UV mapping is a technique for mapping texture images onto the surface of a three-dimensional object, which relies on the UV coordinate system to determine the position of the texture image on the surface of the object. Among them, U and V represent the coordinates of the texture image in the horizontal and vertical directions, and the value is usually between 0 and 1 (the Uth pixel in the horizontal direction/picture width, the Vth pixel in the vertical direction/picture height) .
For some special 3D mapping techniques, the W coordinate may be used, but in general, the UV coordinate system is sufficient to describe the texture mapping. Unwrapping UV is to expand the surface of the object into a two-dimensional plane for texture mapping. This process also requires the use of the UV coordinate system to determine the position of each point on the unwrapped plane.

6.2 Lighting

In three.js, physicallyCorrectLights is an attribute that specifies whether the renderer uses a physically correct lighting model. When this property is set to true, the renderer uses a physically based lighting model to more accurately simulate real-world lighting effects.

renderer.physicallyCorrectLights = true

6.3 Renderer

Although the effect looks good so far, the color is still a bit lacking and needs to be worked on. This is because of a problem with the WebGLRenderer property.

6.3.1 utputEncoding

The outputEncoding property controls the output rendering encoding. By default, the value of outputEncoding is THREE.LinearEncoding, which looks okay but not real. It is recommended to change the value to THREE.sRGBEncoding

6.3.2 Tone mapping

Tone mapping is the process of converting the ultra-high dynamic range HDR to the low dynamic range LDR on the screens we display every day.
Explain HDR and LDR (from Zhihu LDR and HDR):

• Because the screen brightness (physical) produced by different manufacturers is actually not uniform, then when we talk about LDR, it is a value in the range of 0 to 1, corresponding to different screens is to match the lowest brightness of the current screen (0 ) and maximum brightness (1)
• The difference in brightness in nature is very large. For example, the light intensity of a candle is about 15, while the intensity of sunlight is about 10w. The difference between this is very large, with a super high dynamic range.
• The highest brightness of the screens we use every day is accumulated through a series of experiences, so it will not harm the eyes when used; but in nature, for example, when we look directly at the sun, it will actually cause damage to the eyes .

In order to change the tone mapping tone mapping, it is necessary to update the toneMapping property on the WebGLRenderer, which has the following values

THREE.NoToneMapping (默认)
THREE.LinearToneMapping
THREE.ReinhardToneMapping
THREE.CineonToneMapping
THREE.ACESFilmicToneMapping

Although our textures are not HDR, using tone mapping can create a more realistic effect.

6.4 Shadow Distortion

Shadow distortion may occur on smooth and flat surfaces for precision reasons when calculating whether a surface is in shadow.
And now what's happening on the hamburger is that the hamburger casts a shadow on its own surface.
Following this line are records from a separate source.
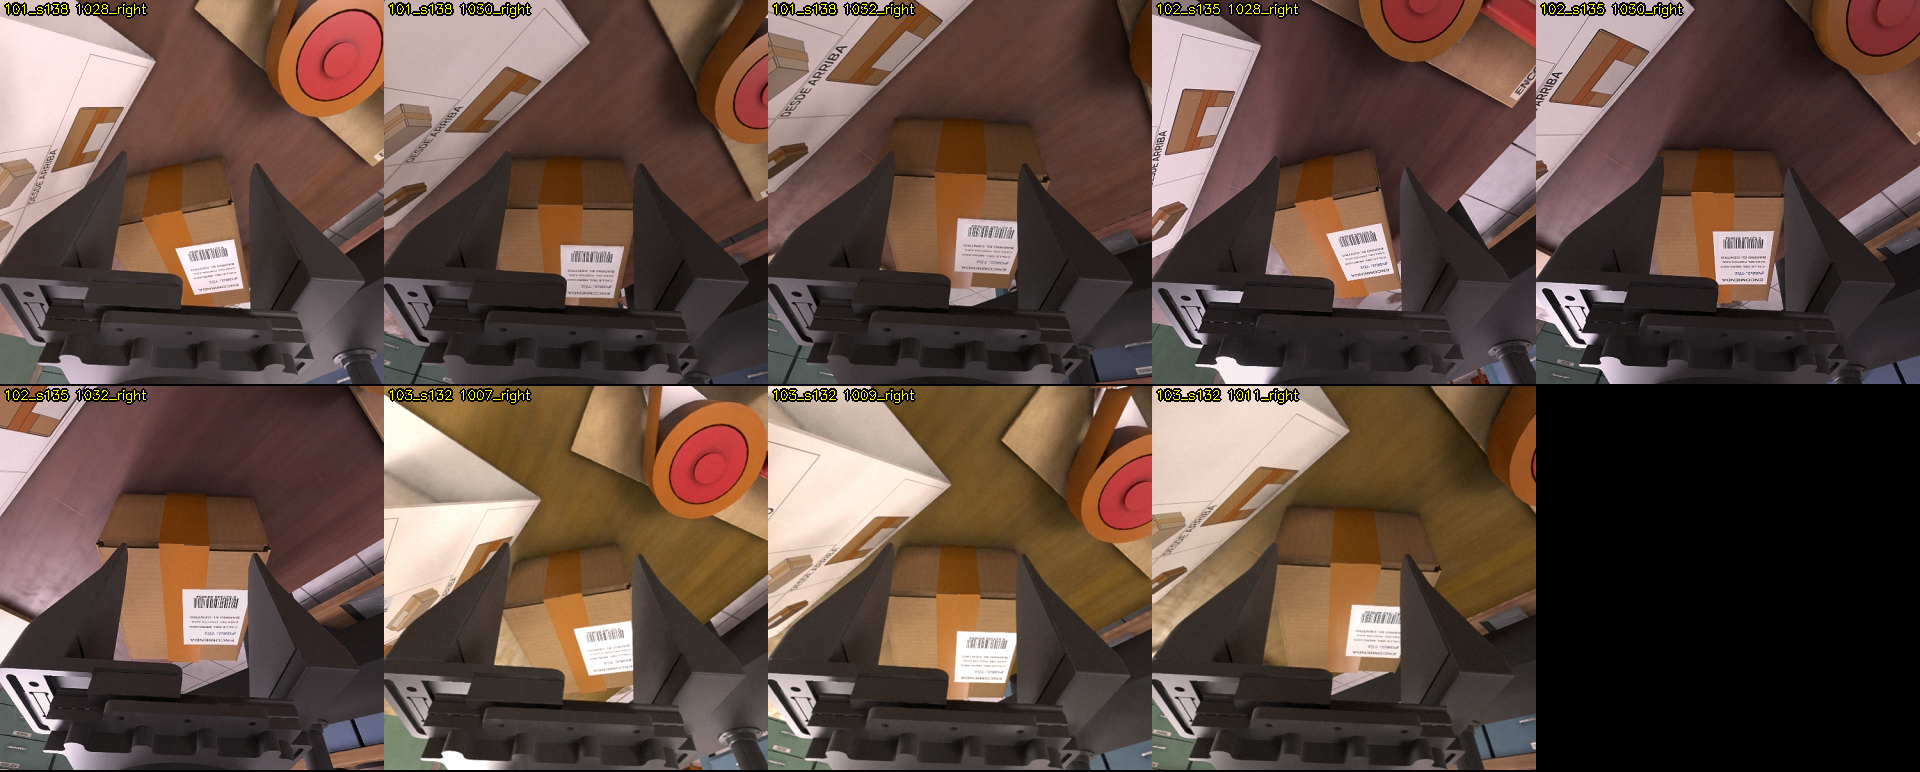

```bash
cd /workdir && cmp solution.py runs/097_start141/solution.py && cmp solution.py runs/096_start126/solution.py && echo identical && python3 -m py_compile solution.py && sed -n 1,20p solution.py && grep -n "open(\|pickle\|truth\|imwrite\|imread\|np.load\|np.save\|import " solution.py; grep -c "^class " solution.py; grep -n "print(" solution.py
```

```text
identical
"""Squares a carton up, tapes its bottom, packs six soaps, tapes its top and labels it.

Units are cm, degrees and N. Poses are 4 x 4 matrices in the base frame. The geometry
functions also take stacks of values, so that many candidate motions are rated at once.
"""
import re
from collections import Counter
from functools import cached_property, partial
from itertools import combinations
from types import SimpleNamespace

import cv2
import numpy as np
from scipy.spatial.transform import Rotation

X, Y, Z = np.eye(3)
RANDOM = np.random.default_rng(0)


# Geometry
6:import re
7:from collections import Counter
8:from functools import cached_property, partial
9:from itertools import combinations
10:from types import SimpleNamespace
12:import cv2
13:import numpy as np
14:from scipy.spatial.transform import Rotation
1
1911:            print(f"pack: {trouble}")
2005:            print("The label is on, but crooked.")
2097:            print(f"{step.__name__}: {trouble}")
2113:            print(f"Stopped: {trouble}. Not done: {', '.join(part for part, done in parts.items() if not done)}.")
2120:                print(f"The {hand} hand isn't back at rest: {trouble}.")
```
So we have to adjust the "offset bias" and "normal offset normalBias" properties of the light shadow shadow to fix this shadow distortion.

• Bias is usually used on flat surfaces, so it won't work for our hamburger. But if you have shadow distortion on a flat surface, try increasing the bias until the distortion disappears.
• normalBias is usually used for round surfaces, so we increase the normal bias until the shadow distortion disappears.